By the time of this printing, the date should be set for the recall
election of Marin County District Attorney Paula Kamena.

According to recall proponents, Kamena has failed in her duties through
conscious wrongdoing and by covering for county corruption. Kamena
characterizes the recall as backed by sore losers and misguided medical
marijuana advocates.

The following outlines main elements of the pro-recall argument.

Family Court Cover-Up

Former Marin Civil Grand Juror Martin Silverman was so affected by what he
heard on the Grand Jury, and when he and other grand jurors were blocked
from investigating Marin Family Law Court (FLC) matters by the County
Counsel's office, that he felt he had to take action. Motivated by the same
sense of civic duty that led to his Grand Jury service, but barred by Grand
Jury rules from disclosing confidential Grand Jury evidence or
deliberations, he took what many view as a commendable, inventive step, and
arranged for an independent investigation. The result was the 'Winner
Report,' a scathing evaluation of the Marin Family Law Court system that
called for further investigation and immediate suspensions of Judge Michael
Dufficy and Commissioner Sylvia Shapiro.

Rather than seek to evaluate the merits of the Winner Report, Kamena
immediately launched a threatening probe of Martin Silverman. Once the
recall commenced, Kamena dropped the potentially embarrassing probe by
handing it off to state Attorney General Bill Lockyer.

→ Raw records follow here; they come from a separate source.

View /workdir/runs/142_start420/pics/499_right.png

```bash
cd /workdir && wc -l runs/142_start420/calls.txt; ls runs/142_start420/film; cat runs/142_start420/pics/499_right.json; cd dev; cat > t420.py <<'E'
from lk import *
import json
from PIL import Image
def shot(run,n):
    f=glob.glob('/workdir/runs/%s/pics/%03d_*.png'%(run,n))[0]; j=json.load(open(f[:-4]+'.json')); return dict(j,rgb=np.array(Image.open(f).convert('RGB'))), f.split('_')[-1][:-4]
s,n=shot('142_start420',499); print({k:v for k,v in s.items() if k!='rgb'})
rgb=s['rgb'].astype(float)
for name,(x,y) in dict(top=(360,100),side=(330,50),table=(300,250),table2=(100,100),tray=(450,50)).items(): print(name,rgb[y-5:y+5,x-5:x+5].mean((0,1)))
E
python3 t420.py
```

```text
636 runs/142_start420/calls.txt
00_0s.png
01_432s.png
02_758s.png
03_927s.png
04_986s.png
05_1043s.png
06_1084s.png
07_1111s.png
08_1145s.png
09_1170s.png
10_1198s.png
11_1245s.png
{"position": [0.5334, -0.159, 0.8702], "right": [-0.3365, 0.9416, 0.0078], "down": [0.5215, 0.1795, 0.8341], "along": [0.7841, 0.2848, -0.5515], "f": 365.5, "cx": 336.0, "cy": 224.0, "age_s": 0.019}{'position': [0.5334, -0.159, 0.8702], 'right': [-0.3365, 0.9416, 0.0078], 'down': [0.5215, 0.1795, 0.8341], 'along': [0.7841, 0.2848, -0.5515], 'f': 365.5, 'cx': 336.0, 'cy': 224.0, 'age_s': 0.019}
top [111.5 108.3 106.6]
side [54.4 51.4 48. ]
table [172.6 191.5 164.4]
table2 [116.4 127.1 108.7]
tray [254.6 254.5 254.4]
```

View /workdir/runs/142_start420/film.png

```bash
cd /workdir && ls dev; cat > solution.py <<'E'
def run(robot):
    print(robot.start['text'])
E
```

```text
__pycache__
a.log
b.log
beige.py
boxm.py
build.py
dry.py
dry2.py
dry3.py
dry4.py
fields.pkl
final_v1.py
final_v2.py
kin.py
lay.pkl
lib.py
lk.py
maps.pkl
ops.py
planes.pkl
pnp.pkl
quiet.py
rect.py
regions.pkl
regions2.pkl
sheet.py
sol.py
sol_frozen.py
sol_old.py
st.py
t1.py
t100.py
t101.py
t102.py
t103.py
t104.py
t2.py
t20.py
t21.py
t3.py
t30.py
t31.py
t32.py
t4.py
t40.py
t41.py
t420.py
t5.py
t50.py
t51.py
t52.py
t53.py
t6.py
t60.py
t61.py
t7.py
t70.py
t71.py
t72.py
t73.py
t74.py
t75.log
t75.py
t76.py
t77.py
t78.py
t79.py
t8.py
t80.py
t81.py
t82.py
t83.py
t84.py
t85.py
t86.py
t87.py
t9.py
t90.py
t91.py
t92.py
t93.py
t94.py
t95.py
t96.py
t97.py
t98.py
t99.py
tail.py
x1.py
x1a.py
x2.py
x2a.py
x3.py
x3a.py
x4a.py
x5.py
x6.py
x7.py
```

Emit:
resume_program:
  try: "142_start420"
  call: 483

The Winner Report is commonly viewed as having sparked the spate of recall
efforts by citizens dismayed by FLC decisions. It was assailed on
relatively technical points in a vigorously defensive media campaign by
insiders of the County legal community, but raised many substantive
issues-about bias favoring insider attorneys, and other issues-which might
reasonably justify further investigation.

The Winner Report's criticisms of the Family Law Court system were given
dramatic support by the open testimonial of a system insider, Larkspur
attorney Kathryn Ballentine Shepherd. Shepherd, who admitted to being one
of the attorneys likely to benefit from the biases of the Courts,
criticized the FLC system in general and Judge Dufficy in particular.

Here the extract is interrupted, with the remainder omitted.